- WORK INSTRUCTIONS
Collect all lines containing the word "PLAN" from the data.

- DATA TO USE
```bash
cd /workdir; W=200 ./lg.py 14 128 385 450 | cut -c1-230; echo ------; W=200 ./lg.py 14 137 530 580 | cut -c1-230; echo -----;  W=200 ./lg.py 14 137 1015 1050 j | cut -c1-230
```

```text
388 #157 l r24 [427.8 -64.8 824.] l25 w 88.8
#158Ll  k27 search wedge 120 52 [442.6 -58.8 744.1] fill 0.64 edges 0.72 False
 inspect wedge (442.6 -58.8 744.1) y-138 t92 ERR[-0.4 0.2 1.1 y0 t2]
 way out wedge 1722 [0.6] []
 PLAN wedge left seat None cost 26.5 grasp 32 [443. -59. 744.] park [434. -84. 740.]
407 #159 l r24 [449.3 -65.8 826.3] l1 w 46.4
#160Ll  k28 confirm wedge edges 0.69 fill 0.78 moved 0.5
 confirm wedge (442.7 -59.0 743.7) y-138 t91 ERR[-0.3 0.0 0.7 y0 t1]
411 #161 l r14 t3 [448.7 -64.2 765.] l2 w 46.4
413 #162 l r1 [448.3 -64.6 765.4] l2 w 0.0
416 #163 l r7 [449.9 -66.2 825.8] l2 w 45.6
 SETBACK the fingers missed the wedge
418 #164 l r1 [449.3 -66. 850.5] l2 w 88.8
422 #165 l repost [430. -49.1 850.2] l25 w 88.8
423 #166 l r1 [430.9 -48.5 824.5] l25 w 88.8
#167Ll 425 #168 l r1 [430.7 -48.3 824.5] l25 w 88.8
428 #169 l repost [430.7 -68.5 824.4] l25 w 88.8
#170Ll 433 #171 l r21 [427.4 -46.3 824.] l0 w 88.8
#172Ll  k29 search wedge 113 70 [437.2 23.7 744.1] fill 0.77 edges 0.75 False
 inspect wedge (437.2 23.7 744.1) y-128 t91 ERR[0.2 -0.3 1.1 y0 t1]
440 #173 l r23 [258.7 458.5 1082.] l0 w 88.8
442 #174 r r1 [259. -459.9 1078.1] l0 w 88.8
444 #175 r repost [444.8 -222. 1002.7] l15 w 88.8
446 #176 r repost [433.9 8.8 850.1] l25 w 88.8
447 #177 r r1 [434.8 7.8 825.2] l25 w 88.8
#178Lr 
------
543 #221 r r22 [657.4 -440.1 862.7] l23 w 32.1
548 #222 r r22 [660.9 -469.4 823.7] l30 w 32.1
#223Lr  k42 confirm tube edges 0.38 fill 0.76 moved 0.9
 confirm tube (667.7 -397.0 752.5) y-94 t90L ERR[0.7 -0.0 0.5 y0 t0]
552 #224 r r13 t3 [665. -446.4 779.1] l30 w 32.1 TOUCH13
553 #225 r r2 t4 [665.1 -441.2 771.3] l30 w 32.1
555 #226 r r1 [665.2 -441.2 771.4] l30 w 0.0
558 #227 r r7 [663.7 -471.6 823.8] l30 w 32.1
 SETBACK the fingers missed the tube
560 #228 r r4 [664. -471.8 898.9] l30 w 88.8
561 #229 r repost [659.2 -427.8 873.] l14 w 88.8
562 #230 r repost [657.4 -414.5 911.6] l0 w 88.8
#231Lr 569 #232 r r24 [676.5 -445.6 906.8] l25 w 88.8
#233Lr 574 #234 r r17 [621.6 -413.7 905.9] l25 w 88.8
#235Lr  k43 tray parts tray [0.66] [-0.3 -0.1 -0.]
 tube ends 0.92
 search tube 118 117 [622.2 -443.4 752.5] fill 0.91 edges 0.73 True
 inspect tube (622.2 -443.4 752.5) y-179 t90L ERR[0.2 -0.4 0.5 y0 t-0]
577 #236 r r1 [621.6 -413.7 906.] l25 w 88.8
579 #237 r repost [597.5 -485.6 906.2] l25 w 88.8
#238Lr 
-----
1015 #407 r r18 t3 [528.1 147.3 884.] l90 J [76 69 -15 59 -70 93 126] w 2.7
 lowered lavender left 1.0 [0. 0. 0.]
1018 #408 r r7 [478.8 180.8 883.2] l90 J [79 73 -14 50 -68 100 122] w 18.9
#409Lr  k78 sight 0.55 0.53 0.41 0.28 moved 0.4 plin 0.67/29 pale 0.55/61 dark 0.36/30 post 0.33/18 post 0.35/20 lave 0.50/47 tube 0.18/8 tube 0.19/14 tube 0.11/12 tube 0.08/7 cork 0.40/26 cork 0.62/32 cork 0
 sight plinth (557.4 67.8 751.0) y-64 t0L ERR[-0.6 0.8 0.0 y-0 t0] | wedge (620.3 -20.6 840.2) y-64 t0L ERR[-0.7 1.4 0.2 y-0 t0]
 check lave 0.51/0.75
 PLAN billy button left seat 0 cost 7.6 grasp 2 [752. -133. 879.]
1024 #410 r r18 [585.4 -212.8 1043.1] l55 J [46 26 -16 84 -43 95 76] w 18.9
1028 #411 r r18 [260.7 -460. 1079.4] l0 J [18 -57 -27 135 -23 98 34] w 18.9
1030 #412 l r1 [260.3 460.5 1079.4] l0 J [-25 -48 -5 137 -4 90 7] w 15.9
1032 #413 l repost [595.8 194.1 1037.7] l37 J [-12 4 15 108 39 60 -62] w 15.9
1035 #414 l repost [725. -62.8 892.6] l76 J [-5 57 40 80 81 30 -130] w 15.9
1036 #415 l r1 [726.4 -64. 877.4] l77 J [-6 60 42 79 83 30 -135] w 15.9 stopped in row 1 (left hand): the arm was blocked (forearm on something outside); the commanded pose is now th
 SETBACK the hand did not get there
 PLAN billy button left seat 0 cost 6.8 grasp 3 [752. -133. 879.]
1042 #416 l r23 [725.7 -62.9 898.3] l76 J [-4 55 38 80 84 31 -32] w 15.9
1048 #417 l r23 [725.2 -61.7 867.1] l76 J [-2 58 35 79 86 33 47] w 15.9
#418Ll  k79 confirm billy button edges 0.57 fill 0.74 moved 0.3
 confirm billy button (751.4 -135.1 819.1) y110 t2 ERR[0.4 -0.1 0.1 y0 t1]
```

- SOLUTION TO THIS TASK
 PLAN wedge left seat None cost 26.5 grasp 32 [443. -59. 744.] park [434. -84. 740.]
 PLAN billy button left seat 0 cost 7.6 grasp 2 [752. -133. 879.]
 PLAN billy button left seat 0 cost 6.8 grasp 3 [752. -133. 879.]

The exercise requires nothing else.